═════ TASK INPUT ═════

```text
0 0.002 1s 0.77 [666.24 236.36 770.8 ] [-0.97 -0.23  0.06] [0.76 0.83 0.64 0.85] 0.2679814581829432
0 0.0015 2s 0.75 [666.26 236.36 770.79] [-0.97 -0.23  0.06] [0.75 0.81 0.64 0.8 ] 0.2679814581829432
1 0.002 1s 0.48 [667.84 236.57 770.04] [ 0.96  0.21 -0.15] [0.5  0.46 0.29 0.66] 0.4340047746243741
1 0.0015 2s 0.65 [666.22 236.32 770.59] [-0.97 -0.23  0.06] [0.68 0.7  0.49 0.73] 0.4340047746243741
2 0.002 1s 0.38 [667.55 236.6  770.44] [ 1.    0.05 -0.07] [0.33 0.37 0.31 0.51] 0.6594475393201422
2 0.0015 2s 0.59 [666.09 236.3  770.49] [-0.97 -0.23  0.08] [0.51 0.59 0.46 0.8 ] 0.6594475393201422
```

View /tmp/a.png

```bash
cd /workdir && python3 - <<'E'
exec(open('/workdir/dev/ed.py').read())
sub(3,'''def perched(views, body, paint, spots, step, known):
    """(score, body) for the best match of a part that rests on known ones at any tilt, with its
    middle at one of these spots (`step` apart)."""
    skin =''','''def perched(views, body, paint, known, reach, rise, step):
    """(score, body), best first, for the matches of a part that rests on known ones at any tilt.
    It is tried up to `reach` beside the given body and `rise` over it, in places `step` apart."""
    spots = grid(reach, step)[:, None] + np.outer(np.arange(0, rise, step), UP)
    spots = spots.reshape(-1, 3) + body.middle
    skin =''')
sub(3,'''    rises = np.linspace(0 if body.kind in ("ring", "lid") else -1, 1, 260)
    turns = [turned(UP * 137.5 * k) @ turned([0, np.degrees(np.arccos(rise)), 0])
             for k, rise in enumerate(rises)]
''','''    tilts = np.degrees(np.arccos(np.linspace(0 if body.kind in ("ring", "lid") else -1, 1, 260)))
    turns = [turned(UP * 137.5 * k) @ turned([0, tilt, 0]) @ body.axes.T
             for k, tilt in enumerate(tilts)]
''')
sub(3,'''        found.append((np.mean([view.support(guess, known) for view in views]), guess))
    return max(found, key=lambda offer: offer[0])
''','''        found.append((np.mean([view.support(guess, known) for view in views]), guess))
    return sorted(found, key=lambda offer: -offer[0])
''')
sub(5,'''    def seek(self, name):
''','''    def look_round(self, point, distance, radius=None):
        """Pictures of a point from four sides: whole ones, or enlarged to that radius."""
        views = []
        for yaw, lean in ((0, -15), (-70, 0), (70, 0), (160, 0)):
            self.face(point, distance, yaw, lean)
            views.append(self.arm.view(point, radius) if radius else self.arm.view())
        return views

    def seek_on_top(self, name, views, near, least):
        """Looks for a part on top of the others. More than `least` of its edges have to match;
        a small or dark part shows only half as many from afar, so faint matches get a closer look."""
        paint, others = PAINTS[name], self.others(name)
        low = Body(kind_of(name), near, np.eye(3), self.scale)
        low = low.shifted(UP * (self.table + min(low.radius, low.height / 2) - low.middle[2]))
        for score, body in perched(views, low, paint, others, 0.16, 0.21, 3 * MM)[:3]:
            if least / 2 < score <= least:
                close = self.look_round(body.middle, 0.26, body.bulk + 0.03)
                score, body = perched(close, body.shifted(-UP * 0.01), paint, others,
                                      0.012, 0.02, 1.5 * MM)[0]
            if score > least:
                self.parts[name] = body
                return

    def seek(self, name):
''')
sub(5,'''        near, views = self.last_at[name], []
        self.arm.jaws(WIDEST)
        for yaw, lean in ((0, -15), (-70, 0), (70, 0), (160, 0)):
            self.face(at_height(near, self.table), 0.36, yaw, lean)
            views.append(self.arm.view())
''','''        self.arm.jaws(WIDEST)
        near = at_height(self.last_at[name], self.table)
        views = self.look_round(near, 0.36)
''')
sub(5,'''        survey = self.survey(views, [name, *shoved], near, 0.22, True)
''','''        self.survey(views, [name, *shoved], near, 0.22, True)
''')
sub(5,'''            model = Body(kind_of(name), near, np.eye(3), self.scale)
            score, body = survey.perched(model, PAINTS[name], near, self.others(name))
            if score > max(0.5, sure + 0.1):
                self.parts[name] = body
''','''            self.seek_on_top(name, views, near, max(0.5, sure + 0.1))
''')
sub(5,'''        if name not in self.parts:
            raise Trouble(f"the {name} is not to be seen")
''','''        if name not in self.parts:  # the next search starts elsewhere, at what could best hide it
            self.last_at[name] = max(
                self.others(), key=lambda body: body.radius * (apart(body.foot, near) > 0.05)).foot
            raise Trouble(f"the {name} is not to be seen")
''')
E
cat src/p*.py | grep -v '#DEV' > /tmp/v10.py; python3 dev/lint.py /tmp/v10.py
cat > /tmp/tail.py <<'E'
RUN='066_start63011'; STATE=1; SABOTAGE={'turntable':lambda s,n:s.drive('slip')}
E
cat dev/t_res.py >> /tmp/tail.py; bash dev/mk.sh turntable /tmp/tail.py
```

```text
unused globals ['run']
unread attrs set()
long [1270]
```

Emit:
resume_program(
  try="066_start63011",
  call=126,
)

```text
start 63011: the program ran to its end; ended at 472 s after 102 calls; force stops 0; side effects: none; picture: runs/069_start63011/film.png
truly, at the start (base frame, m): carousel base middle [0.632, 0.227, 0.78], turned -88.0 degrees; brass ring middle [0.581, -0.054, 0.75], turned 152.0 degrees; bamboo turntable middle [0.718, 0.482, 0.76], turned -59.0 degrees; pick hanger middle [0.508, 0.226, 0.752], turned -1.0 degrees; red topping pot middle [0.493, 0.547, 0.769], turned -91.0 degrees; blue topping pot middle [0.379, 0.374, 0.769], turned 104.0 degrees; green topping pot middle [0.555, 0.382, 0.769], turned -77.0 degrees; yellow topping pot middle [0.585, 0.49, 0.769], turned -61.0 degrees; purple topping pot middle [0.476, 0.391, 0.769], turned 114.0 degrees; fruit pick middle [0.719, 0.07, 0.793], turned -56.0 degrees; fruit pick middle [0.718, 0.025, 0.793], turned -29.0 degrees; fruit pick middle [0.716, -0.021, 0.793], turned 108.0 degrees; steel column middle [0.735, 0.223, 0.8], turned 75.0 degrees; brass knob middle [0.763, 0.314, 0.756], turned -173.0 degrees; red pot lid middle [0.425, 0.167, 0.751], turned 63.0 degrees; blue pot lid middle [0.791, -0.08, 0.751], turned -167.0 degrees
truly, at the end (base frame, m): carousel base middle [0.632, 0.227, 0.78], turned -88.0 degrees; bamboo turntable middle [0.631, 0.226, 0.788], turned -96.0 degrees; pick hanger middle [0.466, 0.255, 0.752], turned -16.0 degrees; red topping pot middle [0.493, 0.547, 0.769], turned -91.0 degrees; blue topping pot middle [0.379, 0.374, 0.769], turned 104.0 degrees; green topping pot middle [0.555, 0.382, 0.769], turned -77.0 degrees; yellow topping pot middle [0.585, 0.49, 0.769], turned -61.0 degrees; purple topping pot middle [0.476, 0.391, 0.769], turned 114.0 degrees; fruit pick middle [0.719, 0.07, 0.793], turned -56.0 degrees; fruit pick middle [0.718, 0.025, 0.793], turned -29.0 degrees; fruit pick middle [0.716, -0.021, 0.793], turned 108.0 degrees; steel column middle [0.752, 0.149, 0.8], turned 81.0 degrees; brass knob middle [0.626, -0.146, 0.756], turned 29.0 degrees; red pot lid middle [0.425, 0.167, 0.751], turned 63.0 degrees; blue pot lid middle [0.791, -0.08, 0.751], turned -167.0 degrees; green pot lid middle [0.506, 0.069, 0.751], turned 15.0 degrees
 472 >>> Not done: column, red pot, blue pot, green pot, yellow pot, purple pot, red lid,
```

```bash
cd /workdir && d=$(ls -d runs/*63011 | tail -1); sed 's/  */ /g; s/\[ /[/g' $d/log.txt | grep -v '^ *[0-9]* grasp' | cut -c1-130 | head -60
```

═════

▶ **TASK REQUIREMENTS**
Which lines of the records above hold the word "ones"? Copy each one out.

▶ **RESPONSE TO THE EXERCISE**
    """(score, body) for the best match of a part that rests on known ones at any tilt, with its
    """(score, body), best first, for the matches of a part that rests on known ones at any tilt.
        """Pictures of a point from four sides: whole ones, or enlarged to that radius."""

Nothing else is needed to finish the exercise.